DISCOUNT SEMPRE PIÙ APPREZZATI
A guadagnarci sono stati i discount, dove le quantità di merce vendute sono aumentate, in particolare da settembre (+6,3%). Per riuscire a far quadrare i conti di casa il 23% degli intervistati ha dichiarato di fare la spesa in questo canale più spesso che nel recente passato. Il giro d’affari di questi store è aumentato del +12,2% in un anno (così come accade da un biennio) e la quota a valore sul totale è arrivata al 20,6%, guadagnando tre punti rispetto al 2019.
Ma gli effetti della congiuntura economica si sono fatti sentire anche su questo format: il discount è il canale distributivo dove l’inflazione si è fatta più sentire (+8,6%), soprattutto da settembre (+14,1%), e dove la pressione promozionale è calata maggiormente (-3% contro il -2,2% medio). Ma anche quello dov’è cresciuta di più la presenza di grandi marche industriali, così come in un altro canale che sta beneficiando di questa caccia alla convenienza: gli specialisti del drug, casa e persona (+4,4%).
E-COMMERCE PENALIZZATO
La ricerca di convenienza ha invece penalizzato l’e-commerce rallentandone l’avanzata. I tassi di crescita a tre cifre registrati nel 2020 e quelli a due cifre del 2021 sono lontani. Nell’anno terminante a settembre i generalisti online hanno incassato un +4,1%, l’home delivery un +4,7% e il click&collect un +0,5%. Così la quota e-commerce sul giro d’affari del Largo consumo resta ferma al 2,3%, come nel 2021.
IL “NUOVO” CARRELLO DELLA SPESA
Il carrello della spesa non è diventato solo più vuoto. L’analisi per fascia di prezzo o di posizionamento a scaffale mostra infatti l’avanzata dei primi prezzi (+7,6% sull’anno mobile) e dei prodotti mainstream (+6,7%) e la contrazione di quelli premium (-1,7%), in particolare di grandi marche. Le private label guadagnano quasi l’1% di quota, anche grazie all’aumento dell’offerta a scaffale, tranne che nei discount e negli specialisti drug.

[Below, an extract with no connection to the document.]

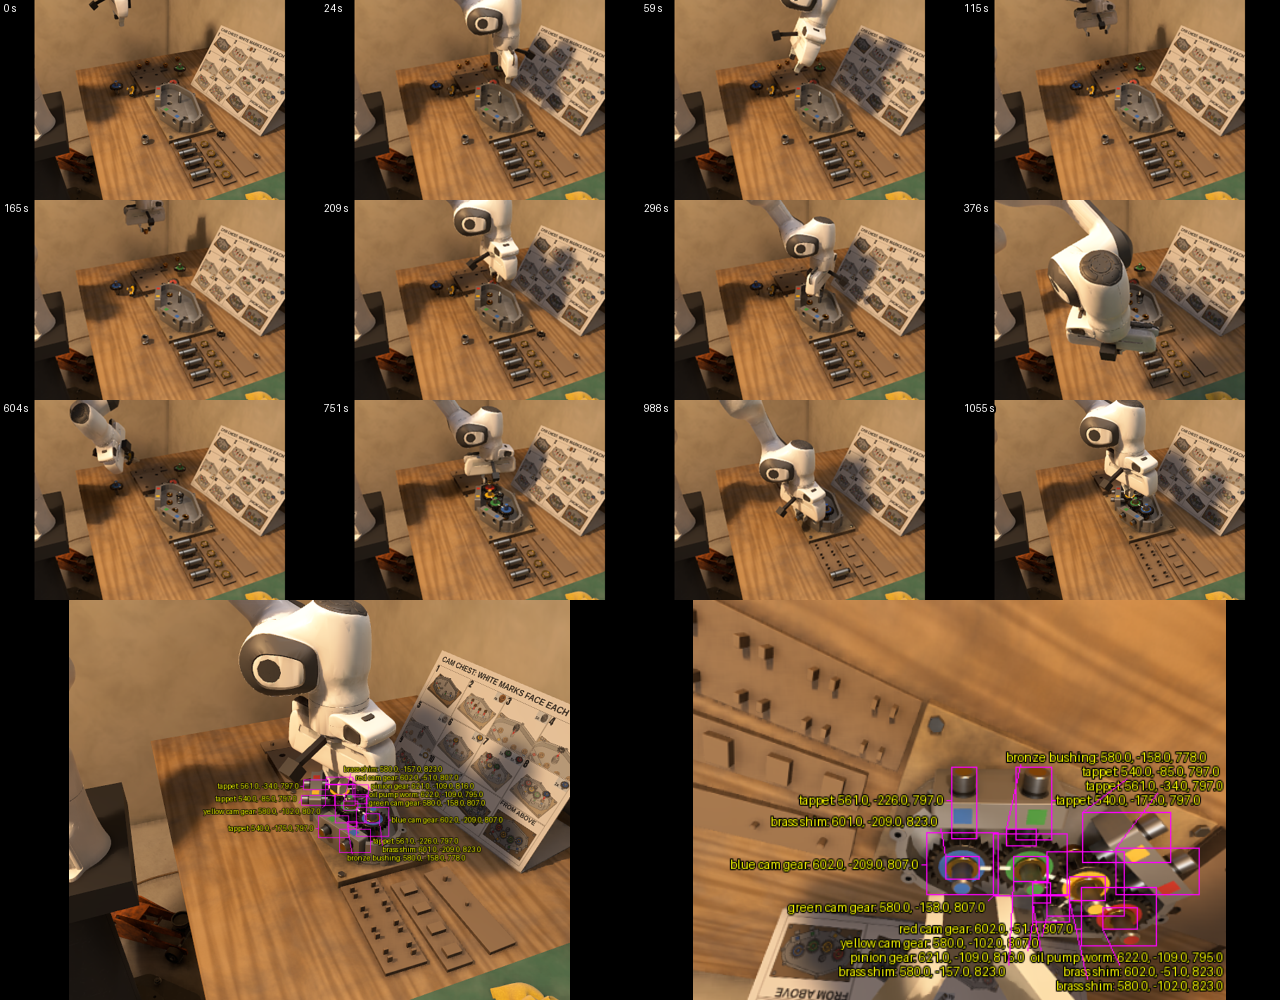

Sulle variazioni del carrello della spesa pesa anche l’impatto dell’inflazione, molto evidente soprattutto in alcune filiere sotto pressione. Il record va all’olio di semi (+49,4%), alla pasta di semola (+23,5%) e al burro (+20,8%), seguiti da avicunicoli, formaggi da tavola, riso bianco, maionese, e nettari, con un tasso inflattivo superiore al 10%.